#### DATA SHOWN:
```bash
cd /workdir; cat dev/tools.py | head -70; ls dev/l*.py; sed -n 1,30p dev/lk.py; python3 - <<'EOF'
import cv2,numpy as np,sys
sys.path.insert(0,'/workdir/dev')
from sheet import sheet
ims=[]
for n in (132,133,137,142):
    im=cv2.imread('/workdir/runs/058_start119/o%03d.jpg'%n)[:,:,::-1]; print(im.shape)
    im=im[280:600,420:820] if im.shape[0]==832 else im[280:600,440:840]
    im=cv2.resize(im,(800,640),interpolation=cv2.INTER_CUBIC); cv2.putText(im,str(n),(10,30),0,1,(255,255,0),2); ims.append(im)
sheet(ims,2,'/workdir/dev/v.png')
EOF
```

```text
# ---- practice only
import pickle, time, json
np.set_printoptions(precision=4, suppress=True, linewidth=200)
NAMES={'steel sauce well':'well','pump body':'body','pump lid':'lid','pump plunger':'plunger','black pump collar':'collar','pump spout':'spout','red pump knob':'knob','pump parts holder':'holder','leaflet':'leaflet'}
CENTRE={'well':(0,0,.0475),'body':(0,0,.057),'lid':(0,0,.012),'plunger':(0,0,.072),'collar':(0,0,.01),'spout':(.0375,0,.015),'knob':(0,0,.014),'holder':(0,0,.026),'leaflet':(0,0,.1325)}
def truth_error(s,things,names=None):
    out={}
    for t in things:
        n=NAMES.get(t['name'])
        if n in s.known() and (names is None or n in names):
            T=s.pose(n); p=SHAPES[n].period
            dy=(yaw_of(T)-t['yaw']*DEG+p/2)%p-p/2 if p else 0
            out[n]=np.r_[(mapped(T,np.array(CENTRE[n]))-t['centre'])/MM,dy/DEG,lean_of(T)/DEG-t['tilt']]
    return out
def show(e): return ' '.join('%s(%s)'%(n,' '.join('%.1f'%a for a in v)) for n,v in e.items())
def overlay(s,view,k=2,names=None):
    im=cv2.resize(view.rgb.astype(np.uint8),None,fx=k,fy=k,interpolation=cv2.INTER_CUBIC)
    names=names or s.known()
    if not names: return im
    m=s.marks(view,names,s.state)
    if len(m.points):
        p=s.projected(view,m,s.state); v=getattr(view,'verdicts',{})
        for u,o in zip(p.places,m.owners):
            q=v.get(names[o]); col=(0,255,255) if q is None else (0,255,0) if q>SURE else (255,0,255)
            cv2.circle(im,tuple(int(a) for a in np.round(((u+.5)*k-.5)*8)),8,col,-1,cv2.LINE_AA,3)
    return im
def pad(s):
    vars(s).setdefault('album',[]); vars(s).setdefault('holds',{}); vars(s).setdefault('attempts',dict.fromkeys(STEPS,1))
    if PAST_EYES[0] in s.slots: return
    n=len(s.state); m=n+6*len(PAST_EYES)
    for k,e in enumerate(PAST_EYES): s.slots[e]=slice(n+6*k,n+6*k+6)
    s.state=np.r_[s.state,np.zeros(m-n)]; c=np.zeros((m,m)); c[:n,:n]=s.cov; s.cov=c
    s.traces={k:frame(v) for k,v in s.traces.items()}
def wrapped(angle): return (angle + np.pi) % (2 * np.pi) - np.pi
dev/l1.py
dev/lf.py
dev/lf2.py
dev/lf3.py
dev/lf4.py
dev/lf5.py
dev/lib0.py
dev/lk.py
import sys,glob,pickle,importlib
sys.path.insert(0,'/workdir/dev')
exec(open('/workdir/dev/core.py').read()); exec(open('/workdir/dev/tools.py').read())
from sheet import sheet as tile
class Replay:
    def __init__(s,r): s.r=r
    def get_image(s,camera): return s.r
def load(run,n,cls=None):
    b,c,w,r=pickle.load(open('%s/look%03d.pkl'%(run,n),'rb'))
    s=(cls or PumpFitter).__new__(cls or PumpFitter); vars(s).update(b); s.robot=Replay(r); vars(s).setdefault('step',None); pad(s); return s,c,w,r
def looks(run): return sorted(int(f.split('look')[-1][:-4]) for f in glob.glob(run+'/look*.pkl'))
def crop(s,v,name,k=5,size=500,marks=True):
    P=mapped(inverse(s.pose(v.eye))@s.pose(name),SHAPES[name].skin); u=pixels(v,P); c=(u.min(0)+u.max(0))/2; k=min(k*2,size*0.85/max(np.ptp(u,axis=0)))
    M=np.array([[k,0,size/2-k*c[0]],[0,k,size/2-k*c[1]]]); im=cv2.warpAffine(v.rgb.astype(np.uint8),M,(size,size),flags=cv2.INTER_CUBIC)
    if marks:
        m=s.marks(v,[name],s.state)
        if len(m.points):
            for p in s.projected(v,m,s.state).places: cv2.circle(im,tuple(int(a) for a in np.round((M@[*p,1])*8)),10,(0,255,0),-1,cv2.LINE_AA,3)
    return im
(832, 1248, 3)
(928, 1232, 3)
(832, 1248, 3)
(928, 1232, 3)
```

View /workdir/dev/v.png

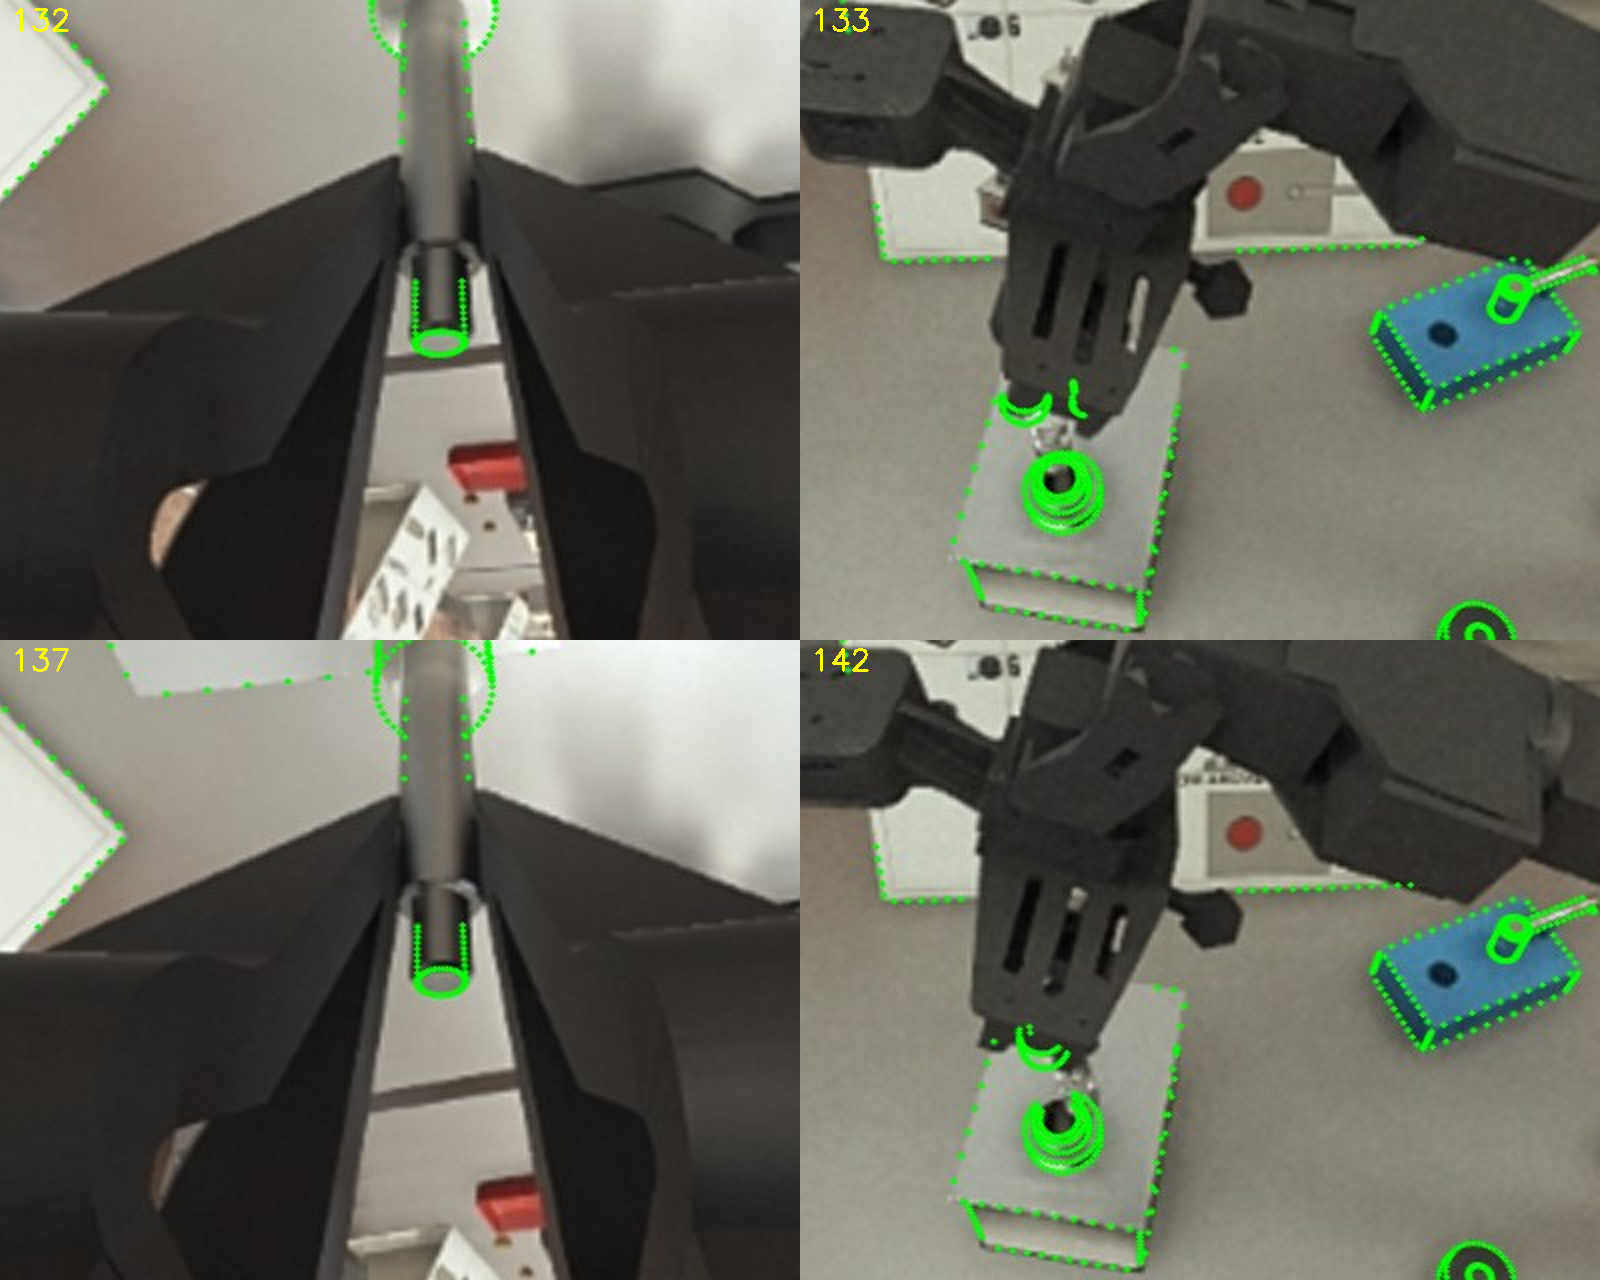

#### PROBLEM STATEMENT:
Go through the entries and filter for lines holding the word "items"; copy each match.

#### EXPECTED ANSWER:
def show(e): return ' '.join('%s(%s)'%(n,' '.join('%.1f'%a for a in v)) for n,v in e.items())
    s.traces={k:frame(v) for k,v in s.traces.items()}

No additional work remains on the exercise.